Because the cultural gender gap in Burkina is still quite large, you will usually only find men doing this. Women are so busy cleaning, cooking, and taking care of their children that they wouldn’t have a four hour block of time to spare. Moreover, drinking tea is usually just considered more of a guy’s past time. However, I sometimes join my colleagues for tea in village which seems to be okay since I’m not Burkinabe. It gives me a chance to catch up on what’s going on.
Money Money Money
While I was drinking tea with some people during the school break, we stumbled into a really interesting discussion about money. I thought that I was the only person with a problem when I went to the post to take money out of my bank account and the other customers always pushed in front of me, didn’t form a line, and stood right next to me as I counted my money, counting it along with me. To my relief, it wasn’t just another aspect of my no integration…apparently the Burkinabe don’t like it either. But let me explain more clearly…
First of all, as I said, Peace Corps Volunteers in Burkina do their banking at the national post office system, which also doubles at a bank. This is how PC gives us money to eat and live while we’re at site. Just before swear-in each person receives a check book that they use to write checks to themselves each time they want to withdraw money from their accounts. So, when you’re in your regional capital, you show up at the post, write your check out, and then go up to the glass window that says something like “withdrawals” under the list of services. You hand the guy your id and check and he gives you the money. But if there are other people at the post, you will likely have to shove your way to the window, or prevent others from shoving in front of you. Then once you have the guy’s attention, you covertly hand him the check, but your efforts are in vain because he will either inadvertently flash the sum of your withdrawal to all of the customers huddled around you, and/or read the amount out loud if he calls for permission (as they do at my regional capital). So pretty much everyone will know exactly how much money you’re leaving with that day. Then when he hands you the stack of bills there’s still all of the people right next to you who watch you count every last CFA before you make a feeble attempt to stash it in your bag. Then you walk out hoping that nothing will happen to whatever you’re just withdrawn.
I would like to say though, that aside from a few incidents of people cutting me, I usually don’t have this much of a problem because I go to my poste when it’s not very busy. Also, incidences of people straight out robbing you in front of others are pretty rare in Burkina, even for foreigners. People are fairly good about sticking up for others if they get hassled in a public place.
The funniest part of this conversation was about people’s apparent lack of confidence in the banking system here (I have absolutely no grounds to either deny or support this statement). One of the people we were sitting with started describing how the merchants usually keep a lot of cash on their person while traveling because they only like to use the banks in regional capitals. He described a man who he saw walk into a poste and proceed to take off four boubous (yes four!) underneath each of which he had stashed a large pile of bills.
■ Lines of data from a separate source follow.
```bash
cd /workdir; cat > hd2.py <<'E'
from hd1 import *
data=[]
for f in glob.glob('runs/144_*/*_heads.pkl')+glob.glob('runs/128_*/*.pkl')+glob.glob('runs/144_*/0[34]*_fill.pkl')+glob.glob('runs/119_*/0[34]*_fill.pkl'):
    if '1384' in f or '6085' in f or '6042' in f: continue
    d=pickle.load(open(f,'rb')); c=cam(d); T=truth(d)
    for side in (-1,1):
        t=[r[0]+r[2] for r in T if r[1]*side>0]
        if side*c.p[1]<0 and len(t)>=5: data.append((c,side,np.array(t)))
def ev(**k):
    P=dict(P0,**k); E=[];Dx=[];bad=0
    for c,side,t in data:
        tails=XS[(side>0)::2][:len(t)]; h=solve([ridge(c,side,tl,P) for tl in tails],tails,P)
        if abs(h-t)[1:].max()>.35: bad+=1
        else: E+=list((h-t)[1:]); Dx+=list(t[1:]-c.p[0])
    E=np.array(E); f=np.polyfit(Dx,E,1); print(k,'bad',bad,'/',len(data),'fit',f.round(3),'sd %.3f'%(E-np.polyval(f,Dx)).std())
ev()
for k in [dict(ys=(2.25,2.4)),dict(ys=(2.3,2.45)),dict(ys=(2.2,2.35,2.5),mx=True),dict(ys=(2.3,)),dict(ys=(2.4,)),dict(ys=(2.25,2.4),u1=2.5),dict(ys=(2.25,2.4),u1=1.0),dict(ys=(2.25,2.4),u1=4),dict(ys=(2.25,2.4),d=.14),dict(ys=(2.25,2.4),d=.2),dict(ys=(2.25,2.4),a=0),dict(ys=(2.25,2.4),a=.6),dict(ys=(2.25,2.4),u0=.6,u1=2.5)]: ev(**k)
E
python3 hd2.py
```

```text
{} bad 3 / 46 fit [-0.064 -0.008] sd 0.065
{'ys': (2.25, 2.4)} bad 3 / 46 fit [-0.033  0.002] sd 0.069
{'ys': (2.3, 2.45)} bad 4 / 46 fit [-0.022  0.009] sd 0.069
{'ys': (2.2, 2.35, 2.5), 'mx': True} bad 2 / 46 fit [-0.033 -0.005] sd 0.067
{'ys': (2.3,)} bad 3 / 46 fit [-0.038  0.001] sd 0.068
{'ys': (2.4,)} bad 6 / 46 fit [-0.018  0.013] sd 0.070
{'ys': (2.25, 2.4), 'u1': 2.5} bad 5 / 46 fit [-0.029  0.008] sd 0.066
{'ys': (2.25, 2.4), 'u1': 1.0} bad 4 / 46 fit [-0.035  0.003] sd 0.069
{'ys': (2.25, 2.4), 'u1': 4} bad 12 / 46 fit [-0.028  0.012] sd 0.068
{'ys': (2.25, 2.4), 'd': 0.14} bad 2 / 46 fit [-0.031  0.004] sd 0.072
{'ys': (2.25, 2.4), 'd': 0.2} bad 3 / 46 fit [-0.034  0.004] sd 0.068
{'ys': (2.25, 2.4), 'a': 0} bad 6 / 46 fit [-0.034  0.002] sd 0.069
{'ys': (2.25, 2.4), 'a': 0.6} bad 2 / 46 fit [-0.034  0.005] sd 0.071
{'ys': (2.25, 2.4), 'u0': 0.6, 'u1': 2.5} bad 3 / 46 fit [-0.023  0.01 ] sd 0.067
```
And he was apparently wearing multiple turbans too, also hiding money. Yes, this is just as hilarious sounding to the Burkinabe as it is to you.
Bonne Annee 2008!
Happy New Year everyone! New Year’s is a pretty big deal in Burkina, and celebrated somewhat like it is in the United States, but with some interesting twists. This year I decided to stay at my site for New Years (have to save those vacation days for the Kohler Reidi wedding-March 2008!). A few of my coworkers invited me to go dancing at a maquis in my village, why not? I thought. The party was already in fun swing when I met them there. Everyone was out, I even saw some of my students dancing right next to me. They didn’t do the countdown like they normally do in the US. I’m not sure if this is standard, but counting down the seconds didn’t seem to matter as much to the Burkinabe. But when midnight has come they start doing a greeting with each other that lasts for days afterward where you wish each of your friends joy, prosperity, success, and happiness in the new year (those are just examples, you can be as original as you’d like). While you do this you shake the person’s hand and touch the side of the head or give fake kisses on the cheek. You do this four times, and each time you switch sides, you say a new thing that you hope the other gets in the new year. After way too much dancing to all of the local favorites we headed home at about 2 AM, but the rest of the village was still out. Normally they turn the electricity off at 11 PM, but they kept it on all night so the party could continue. Now that’s good leadership!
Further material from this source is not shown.